Царство ее, это царство ономатопеи. Не потому, чтобы в ней встречалось очень много ономатопей, а потому, что вся она проистекает из того стремления, того искания, которое всего наглядней — нередко и всего наивней,— предстает нам в ономатопее. Звукосмысловая ткань этой речи отнюдь не сводится к звукоподражанию, которое в ней и вообще самостоятельной роли не играет. “Смыслоподражание” — вот как можно было бы основную ее функцию назвать. Она и звуком, и смыслом, и звукосмыслом (то есть сразу же предстоящим восприятию слиянием того и другого), и всем вообще качеством образующих ее слов и словосочетаний стремится к отождествляющему сходству с тем, о чем она говорит и чего мы никакой другой речью высказать не можем. Но ведь и ономатопея, даже самая грубозвуковая, только оттого подражает звуку, что смысл данного слова, со звуком связанного, хочет сделать нам понятным. Вот почему и может она служить скромным образчиком, но и универсальной моделью всякого смыслоподражания.

Я еще о нем ничего почти и не сказал. Не о поэтической речи говорю: лишь о зарождении ее, эмбриологии поэзии. Ономатопея, как и (на другом уровне, дословесном) оксиморон, — это именно ее зародыши, ее начатки. Но родится она и в пении, в ритмах, в интонациях-мелодиях, еще только ищущих слова; об этом — в другой главе. Однако без слов она обойтись не может. Пока нет слов, ее еще нет. И я обращусь теперь к таким сочетаниям их, к таким словам, лепетам, элементам слов, которые помогут, может быть, нам подслушать, поймать на лету беспомощное, первое, простейшее — из самой способности говорить — рождение поэтического слова.

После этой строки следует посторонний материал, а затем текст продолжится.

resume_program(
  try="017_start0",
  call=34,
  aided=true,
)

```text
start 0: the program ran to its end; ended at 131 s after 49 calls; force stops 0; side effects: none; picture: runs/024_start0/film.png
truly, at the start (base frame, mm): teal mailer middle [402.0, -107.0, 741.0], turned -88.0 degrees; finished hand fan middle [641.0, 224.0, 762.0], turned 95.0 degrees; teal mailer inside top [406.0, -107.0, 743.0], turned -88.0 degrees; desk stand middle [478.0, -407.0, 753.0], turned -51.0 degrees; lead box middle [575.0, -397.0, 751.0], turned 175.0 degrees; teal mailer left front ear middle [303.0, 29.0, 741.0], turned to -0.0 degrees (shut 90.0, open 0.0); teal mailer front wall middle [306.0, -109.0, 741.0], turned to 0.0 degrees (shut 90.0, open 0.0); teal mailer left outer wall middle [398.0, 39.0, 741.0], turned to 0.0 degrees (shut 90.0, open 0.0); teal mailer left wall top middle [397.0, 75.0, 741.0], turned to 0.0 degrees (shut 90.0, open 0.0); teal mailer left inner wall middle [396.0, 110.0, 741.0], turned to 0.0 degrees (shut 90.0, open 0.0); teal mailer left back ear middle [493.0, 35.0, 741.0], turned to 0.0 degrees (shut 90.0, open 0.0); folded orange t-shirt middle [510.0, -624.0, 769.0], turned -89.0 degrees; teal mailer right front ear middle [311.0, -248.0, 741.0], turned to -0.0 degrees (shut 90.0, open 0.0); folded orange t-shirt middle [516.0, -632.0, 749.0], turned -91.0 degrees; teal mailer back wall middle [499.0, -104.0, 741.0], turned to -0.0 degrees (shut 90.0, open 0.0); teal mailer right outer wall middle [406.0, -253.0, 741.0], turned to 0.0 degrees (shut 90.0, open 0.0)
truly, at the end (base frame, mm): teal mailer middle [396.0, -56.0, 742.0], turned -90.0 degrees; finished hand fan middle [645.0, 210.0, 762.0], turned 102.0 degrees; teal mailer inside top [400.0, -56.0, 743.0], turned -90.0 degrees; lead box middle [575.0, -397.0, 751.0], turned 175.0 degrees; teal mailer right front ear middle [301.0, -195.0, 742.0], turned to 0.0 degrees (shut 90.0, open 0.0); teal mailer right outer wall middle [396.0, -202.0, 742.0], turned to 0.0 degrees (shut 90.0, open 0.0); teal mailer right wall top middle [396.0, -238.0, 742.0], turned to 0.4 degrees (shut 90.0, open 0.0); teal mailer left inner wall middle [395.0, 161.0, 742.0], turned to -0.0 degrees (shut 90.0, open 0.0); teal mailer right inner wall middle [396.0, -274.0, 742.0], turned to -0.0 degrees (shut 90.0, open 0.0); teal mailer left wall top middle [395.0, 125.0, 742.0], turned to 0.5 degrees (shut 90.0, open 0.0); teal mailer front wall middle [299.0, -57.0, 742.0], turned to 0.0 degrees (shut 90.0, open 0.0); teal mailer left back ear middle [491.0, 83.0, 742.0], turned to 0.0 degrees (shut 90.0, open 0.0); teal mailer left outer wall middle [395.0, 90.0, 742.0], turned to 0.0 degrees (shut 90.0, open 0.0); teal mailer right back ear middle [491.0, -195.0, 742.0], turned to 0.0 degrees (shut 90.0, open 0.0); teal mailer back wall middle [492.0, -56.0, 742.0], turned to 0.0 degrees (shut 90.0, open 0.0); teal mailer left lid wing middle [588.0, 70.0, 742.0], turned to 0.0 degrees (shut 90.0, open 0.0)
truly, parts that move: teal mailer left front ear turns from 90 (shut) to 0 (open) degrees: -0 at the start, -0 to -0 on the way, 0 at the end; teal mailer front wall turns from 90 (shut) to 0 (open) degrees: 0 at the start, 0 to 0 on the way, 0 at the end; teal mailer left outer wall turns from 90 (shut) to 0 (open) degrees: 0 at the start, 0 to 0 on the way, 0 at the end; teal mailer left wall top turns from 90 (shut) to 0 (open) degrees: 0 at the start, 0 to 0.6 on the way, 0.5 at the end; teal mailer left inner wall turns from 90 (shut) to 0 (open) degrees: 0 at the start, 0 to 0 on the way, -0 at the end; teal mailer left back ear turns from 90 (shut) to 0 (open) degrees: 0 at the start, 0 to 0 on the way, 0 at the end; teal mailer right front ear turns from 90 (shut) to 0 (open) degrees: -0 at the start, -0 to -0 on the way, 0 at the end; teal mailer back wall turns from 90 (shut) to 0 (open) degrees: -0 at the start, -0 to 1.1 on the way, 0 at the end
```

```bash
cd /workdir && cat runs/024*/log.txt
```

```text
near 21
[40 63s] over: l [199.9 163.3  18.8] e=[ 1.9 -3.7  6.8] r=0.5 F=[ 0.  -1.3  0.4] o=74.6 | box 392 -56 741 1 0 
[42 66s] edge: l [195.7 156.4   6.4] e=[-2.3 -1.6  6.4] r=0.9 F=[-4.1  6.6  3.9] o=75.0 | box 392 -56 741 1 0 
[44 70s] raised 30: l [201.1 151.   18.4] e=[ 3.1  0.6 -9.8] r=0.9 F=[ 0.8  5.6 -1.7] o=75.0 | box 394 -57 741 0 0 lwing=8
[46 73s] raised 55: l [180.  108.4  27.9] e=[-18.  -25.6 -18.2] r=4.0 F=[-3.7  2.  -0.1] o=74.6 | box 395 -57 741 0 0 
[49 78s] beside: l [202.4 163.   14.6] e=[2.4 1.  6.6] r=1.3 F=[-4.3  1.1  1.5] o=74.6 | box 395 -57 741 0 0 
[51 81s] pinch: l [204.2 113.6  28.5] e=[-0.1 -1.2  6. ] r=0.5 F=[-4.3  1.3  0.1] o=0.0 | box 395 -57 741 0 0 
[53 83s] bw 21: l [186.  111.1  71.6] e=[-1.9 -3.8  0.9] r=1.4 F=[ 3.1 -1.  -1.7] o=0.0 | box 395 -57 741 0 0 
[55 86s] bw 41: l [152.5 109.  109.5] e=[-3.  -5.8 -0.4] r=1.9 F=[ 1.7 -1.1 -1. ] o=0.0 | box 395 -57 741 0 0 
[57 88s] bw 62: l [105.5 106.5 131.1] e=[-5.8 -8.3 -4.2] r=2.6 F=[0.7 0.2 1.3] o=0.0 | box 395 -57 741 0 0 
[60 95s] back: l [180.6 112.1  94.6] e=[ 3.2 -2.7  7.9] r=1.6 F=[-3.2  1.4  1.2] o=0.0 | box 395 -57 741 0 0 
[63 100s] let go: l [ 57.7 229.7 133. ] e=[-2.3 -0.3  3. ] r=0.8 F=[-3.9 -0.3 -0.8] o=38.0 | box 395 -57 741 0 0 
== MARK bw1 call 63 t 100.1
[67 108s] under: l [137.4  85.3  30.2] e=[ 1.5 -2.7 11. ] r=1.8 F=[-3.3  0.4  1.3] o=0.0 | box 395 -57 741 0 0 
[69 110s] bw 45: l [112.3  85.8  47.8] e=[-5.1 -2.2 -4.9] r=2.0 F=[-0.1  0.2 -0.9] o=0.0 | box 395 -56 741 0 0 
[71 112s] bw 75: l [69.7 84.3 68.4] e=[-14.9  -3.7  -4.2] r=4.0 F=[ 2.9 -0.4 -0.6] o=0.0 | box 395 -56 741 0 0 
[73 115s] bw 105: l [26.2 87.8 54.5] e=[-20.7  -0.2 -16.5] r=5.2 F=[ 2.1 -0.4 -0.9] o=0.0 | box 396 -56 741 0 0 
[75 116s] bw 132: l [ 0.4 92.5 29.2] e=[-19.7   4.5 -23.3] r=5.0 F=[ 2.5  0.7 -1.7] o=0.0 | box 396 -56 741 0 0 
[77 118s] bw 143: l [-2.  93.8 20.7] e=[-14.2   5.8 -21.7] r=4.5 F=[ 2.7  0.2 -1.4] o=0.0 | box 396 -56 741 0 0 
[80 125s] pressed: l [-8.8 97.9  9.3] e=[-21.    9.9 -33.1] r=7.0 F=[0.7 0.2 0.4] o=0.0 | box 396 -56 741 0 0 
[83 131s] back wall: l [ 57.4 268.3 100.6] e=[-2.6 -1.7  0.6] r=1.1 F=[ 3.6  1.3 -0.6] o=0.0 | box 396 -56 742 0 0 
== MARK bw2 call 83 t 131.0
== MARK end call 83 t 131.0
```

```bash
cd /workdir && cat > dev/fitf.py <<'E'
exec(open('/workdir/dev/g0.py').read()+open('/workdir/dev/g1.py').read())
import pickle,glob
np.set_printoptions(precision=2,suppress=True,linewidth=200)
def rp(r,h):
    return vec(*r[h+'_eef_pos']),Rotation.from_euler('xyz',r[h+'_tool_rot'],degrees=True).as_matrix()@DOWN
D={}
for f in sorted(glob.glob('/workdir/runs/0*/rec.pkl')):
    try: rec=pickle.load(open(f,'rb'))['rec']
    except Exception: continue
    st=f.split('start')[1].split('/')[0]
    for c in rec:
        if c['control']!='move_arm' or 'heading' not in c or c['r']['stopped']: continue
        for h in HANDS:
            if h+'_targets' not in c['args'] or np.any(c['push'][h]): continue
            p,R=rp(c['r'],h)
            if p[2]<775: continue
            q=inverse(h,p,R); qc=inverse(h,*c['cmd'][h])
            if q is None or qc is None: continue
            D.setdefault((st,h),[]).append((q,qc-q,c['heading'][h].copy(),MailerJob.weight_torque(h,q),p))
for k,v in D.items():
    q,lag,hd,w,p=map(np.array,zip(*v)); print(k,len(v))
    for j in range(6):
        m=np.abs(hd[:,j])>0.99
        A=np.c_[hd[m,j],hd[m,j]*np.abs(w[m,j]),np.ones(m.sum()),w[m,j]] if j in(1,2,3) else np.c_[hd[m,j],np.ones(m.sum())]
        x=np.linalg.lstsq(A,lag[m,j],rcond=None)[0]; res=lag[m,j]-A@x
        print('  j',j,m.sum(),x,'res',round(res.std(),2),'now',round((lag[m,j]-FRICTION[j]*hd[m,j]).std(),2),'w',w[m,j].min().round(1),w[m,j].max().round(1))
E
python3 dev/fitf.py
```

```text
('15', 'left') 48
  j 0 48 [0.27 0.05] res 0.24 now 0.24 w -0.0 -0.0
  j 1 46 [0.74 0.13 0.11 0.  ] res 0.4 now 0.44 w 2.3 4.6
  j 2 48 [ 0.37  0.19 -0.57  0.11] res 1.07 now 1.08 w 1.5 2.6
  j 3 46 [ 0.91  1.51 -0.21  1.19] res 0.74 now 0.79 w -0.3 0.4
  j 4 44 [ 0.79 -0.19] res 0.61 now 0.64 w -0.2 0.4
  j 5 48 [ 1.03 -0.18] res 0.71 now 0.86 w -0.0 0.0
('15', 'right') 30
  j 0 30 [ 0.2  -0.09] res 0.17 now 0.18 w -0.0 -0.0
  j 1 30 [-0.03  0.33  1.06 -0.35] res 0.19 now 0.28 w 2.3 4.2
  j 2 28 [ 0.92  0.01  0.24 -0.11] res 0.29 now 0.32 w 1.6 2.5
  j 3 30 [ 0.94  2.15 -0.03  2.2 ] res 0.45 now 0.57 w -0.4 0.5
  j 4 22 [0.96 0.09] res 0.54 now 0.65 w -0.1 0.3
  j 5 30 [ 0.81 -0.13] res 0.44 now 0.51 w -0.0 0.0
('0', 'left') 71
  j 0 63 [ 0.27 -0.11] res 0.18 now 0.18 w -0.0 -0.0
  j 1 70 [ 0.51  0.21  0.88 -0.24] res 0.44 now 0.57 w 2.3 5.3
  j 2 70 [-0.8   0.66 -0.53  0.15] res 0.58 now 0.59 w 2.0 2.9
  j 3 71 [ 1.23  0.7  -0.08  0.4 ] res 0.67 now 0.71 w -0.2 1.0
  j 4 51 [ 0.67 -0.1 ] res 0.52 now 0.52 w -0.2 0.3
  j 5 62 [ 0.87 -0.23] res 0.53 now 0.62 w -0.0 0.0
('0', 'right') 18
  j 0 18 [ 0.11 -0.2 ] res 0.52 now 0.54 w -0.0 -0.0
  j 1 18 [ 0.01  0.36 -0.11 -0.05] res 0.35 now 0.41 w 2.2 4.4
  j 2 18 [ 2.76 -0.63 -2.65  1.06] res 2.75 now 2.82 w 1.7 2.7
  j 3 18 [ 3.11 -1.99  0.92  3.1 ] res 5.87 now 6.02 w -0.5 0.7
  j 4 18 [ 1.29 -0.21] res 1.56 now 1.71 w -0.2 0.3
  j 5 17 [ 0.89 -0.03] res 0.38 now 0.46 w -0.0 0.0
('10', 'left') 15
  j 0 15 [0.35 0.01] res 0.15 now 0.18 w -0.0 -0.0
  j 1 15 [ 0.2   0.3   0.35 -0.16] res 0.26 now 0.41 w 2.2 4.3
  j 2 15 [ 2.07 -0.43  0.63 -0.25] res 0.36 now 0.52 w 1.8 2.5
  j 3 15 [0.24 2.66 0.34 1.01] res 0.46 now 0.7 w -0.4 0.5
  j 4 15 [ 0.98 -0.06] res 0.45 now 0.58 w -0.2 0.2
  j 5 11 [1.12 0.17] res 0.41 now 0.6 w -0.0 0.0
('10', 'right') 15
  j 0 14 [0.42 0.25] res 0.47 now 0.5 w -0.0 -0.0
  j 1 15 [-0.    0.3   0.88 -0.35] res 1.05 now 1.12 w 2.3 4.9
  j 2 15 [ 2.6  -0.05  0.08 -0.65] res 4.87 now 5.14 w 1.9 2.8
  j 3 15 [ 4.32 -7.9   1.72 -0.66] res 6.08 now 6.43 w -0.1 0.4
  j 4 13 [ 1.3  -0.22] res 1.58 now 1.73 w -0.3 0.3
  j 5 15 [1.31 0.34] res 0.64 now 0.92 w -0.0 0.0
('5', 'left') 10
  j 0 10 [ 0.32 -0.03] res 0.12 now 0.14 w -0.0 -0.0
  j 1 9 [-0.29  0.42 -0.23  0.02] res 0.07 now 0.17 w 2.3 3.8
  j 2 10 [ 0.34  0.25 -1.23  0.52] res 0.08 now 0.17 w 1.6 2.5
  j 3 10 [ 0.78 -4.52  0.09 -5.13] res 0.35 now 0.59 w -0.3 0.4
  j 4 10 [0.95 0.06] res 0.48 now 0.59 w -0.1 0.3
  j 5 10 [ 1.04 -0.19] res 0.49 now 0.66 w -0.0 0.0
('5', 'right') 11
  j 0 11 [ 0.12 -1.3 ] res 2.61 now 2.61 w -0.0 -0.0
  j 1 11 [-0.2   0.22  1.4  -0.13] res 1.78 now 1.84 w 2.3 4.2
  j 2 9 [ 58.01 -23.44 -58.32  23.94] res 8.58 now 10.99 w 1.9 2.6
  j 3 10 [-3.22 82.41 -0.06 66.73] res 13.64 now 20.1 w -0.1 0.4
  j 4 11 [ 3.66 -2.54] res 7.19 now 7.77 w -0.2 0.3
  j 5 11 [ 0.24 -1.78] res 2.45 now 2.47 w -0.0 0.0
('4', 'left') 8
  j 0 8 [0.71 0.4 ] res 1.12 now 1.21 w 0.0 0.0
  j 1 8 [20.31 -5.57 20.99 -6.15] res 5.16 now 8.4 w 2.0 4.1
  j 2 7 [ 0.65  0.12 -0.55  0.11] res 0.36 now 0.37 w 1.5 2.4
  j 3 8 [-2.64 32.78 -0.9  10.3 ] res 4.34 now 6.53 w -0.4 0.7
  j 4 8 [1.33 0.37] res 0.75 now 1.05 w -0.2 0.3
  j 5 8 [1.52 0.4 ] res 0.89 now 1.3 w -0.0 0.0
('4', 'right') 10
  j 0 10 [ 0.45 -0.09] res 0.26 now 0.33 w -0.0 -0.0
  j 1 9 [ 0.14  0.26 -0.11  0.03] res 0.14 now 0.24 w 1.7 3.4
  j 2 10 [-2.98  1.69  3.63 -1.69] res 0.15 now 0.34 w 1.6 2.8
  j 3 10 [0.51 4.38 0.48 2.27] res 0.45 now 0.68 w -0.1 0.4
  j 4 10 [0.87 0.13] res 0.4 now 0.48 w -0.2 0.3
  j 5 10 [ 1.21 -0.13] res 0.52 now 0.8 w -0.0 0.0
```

Помню, тому лет двадцать, когда я впервые читал “Теорию языка” Карла Бюлера, я вдруг, посреди первой ее части, остановился и в тот вечер не продолжал чтения. Книга и тогда была не нова: вышла в 34-м году; это одна из четырех или пяти классических книг по языковедению нашего века.Я, конечно, прочитал ее до конца и не раз возвращался к ней с тех пор, но тогда — точно споткнулся на двух строчках 54-й страницы и мысль моя выскользнула в сторону. Автор упоминает там о своем ребенке, маленьком мальчике, только еще учившемся говорить, произносившем пока что лишь отдельные слова и вдруг однажды, после того как солдаты прошли с пением по улице, сказавшем первую свою фразу: “Датен ля-ля-ля”. Нелегко ему было это сказать; возгласу предшествовала напряженная внутренняя работа. Ведь и не простым возгласом это было. Автор справедливо подчеркнул, что было это пусть и не грамматическим, но предложением, сочетанием сказуемого с подлежащим, отчетом о происшедшем и увиденном; он даже, хоть и с улыбкой, назвал это творением, произведением языка… Но я перестал в тот день следить за ходом его рассуждений.

Вспыхнуло во мне: да ведь это — поэзия! И в тот же миг я себе представил улицу в Вене (Бюлер до своего отъезда в Соединенные Штаты был профессором венского университета) и почему-то бульвар, часть знаменитого Ринга. Солдаты дружно поют, четко шагают по мостовой; мальчик смотрит на них с балкона, потом бежит к отцу, силится что-то сказать, изобразить виденное, слышанное, выразить пережитое; и вот высказал, нашел: “Датен ля-ля-ля”, — человеком стал и не иначе как в то же время став поэтом. Или, верней, как пишет его отец, очень важной ступени достиг на восходящем пути от младенца к человеку. Но тем самым и поэзии приобщился; это уж я, читатель, услыхал, едва только произнес внутри себя эти два беспомощных — если о поэзии забыть — словца. Будь где-то в протоколе записано, что солдаты пели, я, пожалуй, спросил бы, какую песню, где, когда; не услышал бы, однако, в воображении моем, пусть и очень смутно, этого пения, не увидел бы бульвара, деревьев, балкона, самого мальчика, руки протянувшего к отцу, — всего увиденного и услышанного мной мгновенно, как бы сквозь интонацию этих слов, неотделимую от них. Выражающую то или чувство того,что ими изображено. Но изображено опять-таки, даже если от интонации отвлечься, не без выражения.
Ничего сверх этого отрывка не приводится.